= Afterwardsness =

Concept of Freudian psychoanalysis

In the psychoanalysis of Sigmund Freud, afterwardsness (Nachträglichkeit) is a "mode of belated understanding or retroactive attribution of sexual or traumatic meaning to earlier events. Nachträglichkeit, is also translated as deferred action, retroaction, après-coup, afterwardsness". As summarized by another scholar, 'In one sense, Freud's theory of deferred action can be simply stated: memory is reprinted, so to speak, in accordance with later experience'.
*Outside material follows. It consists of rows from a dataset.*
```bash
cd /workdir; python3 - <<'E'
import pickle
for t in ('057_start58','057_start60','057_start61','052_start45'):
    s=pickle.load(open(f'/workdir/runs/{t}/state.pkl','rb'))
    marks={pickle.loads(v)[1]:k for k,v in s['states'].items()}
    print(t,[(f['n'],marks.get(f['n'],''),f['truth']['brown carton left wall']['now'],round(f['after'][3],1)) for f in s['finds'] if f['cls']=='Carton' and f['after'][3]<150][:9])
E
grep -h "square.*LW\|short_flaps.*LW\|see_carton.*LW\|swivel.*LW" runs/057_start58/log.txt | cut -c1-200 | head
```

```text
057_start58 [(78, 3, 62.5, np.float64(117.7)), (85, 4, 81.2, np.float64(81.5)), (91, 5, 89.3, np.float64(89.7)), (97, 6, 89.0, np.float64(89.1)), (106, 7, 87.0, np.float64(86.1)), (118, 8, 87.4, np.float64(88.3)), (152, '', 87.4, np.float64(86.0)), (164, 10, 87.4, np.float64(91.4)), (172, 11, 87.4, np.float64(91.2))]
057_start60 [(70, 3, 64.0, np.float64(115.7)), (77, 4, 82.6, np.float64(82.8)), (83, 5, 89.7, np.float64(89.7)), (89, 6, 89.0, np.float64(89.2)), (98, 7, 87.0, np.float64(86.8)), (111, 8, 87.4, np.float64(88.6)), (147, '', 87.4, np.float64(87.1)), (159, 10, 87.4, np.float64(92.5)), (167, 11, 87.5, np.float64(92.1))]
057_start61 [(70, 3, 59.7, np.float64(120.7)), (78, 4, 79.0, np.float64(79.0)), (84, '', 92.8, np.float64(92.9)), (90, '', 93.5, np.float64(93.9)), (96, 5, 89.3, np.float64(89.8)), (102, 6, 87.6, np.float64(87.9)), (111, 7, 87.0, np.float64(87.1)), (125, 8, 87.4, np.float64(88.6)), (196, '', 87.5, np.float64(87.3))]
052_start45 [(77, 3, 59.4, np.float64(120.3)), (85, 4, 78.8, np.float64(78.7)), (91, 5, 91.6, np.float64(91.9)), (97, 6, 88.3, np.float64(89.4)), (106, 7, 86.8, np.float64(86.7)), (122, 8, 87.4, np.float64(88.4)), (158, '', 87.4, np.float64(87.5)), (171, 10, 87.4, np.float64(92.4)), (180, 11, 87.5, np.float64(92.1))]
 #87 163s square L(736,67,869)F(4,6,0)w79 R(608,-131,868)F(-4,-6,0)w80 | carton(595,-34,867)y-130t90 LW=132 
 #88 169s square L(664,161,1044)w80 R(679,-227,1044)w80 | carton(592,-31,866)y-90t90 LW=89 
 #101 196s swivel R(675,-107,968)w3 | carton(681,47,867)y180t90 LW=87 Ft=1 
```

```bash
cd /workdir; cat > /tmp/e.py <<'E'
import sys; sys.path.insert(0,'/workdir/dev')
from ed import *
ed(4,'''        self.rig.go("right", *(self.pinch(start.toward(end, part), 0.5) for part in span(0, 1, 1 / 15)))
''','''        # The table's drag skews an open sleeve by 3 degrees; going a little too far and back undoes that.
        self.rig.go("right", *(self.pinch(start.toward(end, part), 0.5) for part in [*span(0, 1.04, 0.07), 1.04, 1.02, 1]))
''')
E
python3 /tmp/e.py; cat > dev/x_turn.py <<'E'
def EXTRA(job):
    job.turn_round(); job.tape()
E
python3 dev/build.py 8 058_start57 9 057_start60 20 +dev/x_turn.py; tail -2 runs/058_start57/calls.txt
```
==History and development of the term==
===Freud===
The psychoanalytical concept of "afterwardsness" (Nachträglichkeit) appeared initially in Freud's writings in the 1890s in the commonsense form of the German adjective-adverb "afterwards" or "deferred" (nachträglich): as Freud wrote in the unfinished and unpublished "A Project for a Scientific Psychology" of 1895, 'a memory is repressed which has only become a trauma after the event '. However the 'theory of deferred action had already been [publicly] put forward by Freud in the Studies on Hysteria (1895)', and in a paper of 1898 he elaborates on the idea of deferred action: 'the pathogenic effect of a traumatic event occurring in childhood... [manifesting] retrospectively when the child reaches a subsequent phase of sexual development'.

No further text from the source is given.